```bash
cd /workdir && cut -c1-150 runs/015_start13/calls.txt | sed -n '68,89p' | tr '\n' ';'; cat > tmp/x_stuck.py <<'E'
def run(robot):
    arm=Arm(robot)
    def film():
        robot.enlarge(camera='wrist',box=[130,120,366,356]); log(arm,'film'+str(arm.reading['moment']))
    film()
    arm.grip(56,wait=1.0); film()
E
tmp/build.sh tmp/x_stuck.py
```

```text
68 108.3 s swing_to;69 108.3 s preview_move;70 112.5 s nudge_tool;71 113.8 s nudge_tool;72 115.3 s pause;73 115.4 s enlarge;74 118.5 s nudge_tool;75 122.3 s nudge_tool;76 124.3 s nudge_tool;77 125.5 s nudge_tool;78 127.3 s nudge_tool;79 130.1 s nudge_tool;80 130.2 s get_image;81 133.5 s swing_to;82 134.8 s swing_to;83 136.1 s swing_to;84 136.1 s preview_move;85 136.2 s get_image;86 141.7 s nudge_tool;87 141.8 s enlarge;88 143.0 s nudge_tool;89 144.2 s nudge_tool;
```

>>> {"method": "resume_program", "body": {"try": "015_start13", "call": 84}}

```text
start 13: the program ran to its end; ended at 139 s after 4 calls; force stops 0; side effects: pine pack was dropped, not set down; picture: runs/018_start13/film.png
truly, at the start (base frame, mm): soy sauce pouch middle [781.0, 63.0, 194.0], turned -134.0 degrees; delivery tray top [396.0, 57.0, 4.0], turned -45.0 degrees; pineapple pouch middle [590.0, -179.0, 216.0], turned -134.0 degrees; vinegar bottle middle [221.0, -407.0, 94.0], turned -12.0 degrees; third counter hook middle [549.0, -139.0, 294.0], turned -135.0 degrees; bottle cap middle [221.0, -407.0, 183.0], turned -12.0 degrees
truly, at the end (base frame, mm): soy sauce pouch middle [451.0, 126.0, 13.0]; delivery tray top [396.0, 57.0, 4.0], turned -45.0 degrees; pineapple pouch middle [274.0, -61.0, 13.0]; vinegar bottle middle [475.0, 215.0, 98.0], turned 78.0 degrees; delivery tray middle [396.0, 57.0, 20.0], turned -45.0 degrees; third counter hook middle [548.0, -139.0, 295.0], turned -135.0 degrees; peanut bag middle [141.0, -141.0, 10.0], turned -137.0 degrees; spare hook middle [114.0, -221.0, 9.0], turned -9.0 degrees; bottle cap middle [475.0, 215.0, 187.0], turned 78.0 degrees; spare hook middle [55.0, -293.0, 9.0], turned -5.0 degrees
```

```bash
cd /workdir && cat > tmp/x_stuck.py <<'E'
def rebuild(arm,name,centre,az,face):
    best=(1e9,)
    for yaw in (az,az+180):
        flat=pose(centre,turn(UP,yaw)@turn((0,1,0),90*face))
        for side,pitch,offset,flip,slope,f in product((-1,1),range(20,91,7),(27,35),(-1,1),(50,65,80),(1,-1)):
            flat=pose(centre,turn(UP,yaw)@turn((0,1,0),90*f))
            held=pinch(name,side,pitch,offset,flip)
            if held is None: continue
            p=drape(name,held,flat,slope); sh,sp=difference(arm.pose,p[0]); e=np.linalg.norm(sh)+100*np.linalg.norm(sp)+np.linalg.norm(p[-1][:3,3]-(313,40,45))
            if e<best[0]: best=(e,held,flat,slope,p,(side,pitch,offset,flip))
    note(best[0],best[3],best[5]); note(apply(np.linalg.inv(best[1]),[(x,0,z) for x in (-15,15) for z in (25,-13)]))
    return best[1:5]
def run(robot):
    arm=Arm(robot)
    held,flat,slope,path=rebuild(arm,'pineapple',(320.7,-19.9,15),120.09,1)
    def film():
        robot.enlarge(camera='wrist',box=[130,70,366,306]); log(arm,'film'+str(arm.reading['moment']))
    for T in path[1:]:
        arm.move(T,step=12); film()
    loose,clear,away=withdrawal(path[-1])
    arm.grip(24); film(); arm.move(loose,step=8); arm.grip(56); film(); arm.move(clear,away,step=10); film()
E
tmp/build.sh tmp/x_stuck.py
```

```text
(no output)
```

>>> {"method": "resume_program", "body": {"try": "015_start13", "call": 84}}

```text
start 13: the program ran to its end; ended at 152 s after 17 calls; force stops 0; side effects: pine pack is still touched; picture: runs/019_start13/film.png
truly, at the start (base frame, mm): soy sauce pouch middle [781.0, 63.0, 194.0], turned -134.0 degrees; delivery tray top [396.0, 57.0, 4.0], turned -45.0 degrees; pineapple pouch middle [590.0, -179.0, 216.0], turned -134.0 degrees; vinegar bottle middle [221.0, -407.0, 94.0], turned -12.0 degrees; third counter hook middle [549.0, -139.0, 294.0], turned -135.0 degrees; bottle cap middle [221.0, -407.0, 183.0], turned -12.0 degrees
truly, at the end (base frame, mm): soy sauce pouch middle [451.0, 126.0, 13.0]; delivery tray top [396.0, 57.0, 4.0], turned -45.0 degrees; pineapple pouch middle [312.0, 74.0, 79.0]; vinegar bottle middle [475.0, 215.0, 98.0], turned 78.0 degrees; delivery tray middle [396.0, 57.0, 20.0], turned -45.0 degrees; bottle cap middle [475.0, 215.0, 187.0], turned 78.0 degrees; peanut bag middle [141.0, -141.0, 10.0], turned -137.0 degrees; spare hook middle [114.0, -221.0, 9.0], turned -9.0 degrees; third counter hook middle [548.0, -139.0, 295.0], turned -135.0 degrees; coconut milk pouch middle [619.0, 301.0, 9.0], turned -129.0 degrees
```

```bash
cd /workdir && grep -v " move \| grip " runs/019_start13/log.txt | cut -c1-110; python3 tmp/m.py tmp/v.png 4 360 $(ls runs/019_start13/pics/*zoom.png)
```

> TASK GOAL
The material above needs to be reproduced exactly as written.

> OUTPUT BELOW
```bash
cd /workdir && cut -c1-150 runs/015_start13/calls.txt | sed -n '68,89p' | tr '\n' ';'; cat > tmp/x_stuck.py <<'E'
def run(robot):
    arm=Arm(robot)
    def film():
        robot.enlarge(camera='wrist',box=[130,120,366,356]); log(arm,'film'+str(arm.reading['moment']))
    film()
    arm.grip(56,wait=1.0); film()
E
tmp/build.sh tmp/x_stuck.py
```

```text
68 108.3 s swing_to;69 108.3 s preview_move;70 112.5 s nudge_tool;71 113.8 s nudge_tool;72 115.3 s pause;73 115.4 s enlarge;74 118.5 s nudge_tool;75 122.3 s nudge_tool;76 124.3 s nudge_tool;77 125.5 s nudge_tool;78 127.3 s nudge_tool;79 130.1 s nudge_tool;80 130.2 s get_image;81 133.5 s swing_to;82 134.8 s swing_to;83 136.1 s swing_to;84 136.1 s preview_move;85 136.2 s get_image;86 141.7 s nudge_tool;87 141.8 s enlarge;88 143.0 s nudge_tool;89 144.2 s nudge_tool;
```

>>> {"method": "resume_program", "body": {"try": "015_start13", "call": 84}}

```text
start 13: the program ran to its end; ended at 139 s after 4 calls; force stops 0; side effects: pine pack was dropped, not set down; picture: runs/018_start13/film.png
truly, at the start (base frame, mm): soy sauce pouch middle [781.0, 63.0, 194.0], turned -134.0 degrees; delivery tray top [396.0, 57.0, 4.0], turned -45.0 degrees; pineapple pouch middle [590.0, -179.0, 216.0], turned -134.0 degrees; vinegar bottle middle [221.0, -407.0, 94.0], turned -12.0 degrees; third counter hook middle [549.0, -139.0, 294.0], turned -135.0 degrees; bottle cap middle [221.0, -407.0, 183.0], turned -12.0 degrees
truly, at the end (base frame, mm): soy sauce pouch middle [451.0, 126.0, 13.0]; delivery tray top [396.0, 57.0, 4.0], turned -45.0 degrees; pineapple pouch middle [274.0, -61.0, 13.0]; vinegar bottle middle [475.0, 215.0, 98.0], turned 78.0 degrees; delivery tray middle [396.0, 57.0, 20.0], turned -45.0 degrees; third counter hook middle [548.0, -139.0, 295.0], turned -135.0 degrees; peanut bag middle [141.0, -141.0, 10.0], turned -137.0 degrees; spare hook middle [114.0, -221.0, 9.0], turned -9.0 degrees; bottle cap middle [475.0, 215.0, 187.0], turned 78.0 degrees; spare hook middle [55.0, -293.0, 9.0], turned -5.0 degrees
```

```bash
cd /workdir && cat > tmp/x_stuck.py <<'E'
def rebuild(arm,name,centre,az,face):
    best=(1e9,)
    for yaw in (az,az+180):
        flat=pose(centre,turn(UP,yaw)@turn((0,1,0),90*face))
        for side,pitch,offset,flip,slope,f in product((-1,1),range(20,91,7),(27,35),(-1,1),(50,65,80),(1,-1)):
            flat=pose(centre,turn(UP,yaw)@turn((0,1,0),90*f))
            held=pinch(name,side,pitch,offset,flip)
            if held is None: continue
            p=drape(name,held,flat,slope); sh,sp=difference(arm.pose,p[0]); e=np.linalg.norm(sh)+100*np.linalg.norm(sp)+np.linalg.norm(p[-1][:3,3]-(313,40,45))
            if e<best[0]: best=(e,held,flat,slope,p,(side,pitch,offset,flip))
    note(best[0],best[3],best[5]); note(apply(np.linalg.inv(best[1]),[(x,0,z) for x in (-15,15) for z in (25,-13)]))
    return best[1:5]
def run(robot):
    arm=Arm(robot)
    held,flat,slope,path=rebuild(arm,'pineapple',(320.7,-19.9,15),120.09,1)
    def film():
        robot.enlarge(camera='wrist',box=[130,70,366,306]); log(arm,'film'+str(arm.reading['moment']))
    for T in path[1:]:
        arm.move(T,step=12); film()
    loose,clear,away=withdrawal(path[-1])
    arm.grip(24); film(); arm.move(loose,step=8); arm.grip(56); film(); arm.move(clear,away,step=10); film()
E
tmp/build.sh tmp/x_stuck.py
```

```text
(no output)
```

>>> {"method": "resume_program", "body": {"try": "015_start13", "call": 84}}

```text
start 13: the program ran to its end; ended at 152 s after 17 calls; force stops 0; side effects: pine pack is still touched; picture: runs/019_start13/film.png
truly, at the start (base frame, mm): soy sauce pouch middle [781.0, 63.0, 194.0], turned -134.0 degrees; delivery tray top [396.0, 57.0, 4.0], turned -45.0 degrees; pineapple pouch middle [590.0, -179.0, 216.0], turned -134.0 degrees; vinegar bottle middle [221.0, -407.0, 94.0], turned -12.0 degrees; third counter hook middle [549.0, -139.0, 294.0], turned -135.0 degrees; bottle cap middle [221.0, -407.0, 183.0], turned -12.0 degrees
truly, at the end (base frame, mm): soy sauce pouch middle [451.0, 126.0, 13.0]; delivery tray top [396.0, 57.0, 4.0], turned -45.0 degrees; pineapple pouch middle [312.0, 74.0, 79.0]; vinegar bottle middle [475.0, 215.0, 98.0], turned 78.0 degrees; delivery tray middle [396.0, 57.0, 20.0], turned -45.0 degrees; bottle cap middle [475.0, 215.0, 187.0], turned 78.0 degrees; peanut bag middle [141.0, -141.0, 10.0], turned -137.0 degrees; spare hook middle [114.0, -221.0, 9.0], turned -9.0 degrees; third counter hook middle [548.0, -139.0, 295.0], turned -135.0 degrees; coconut milk pouch middle [619.0, 301.0, 9.0], turned -129.0 degrees
```

```bash
cd /workdir && grep -v " move \| grip " runs/019_start13/log.txt | cut -c1-110; python3 tmp/m.py tmp/v.png 4 360 $(ls runs/019_start13/pics/*zoom.png)
```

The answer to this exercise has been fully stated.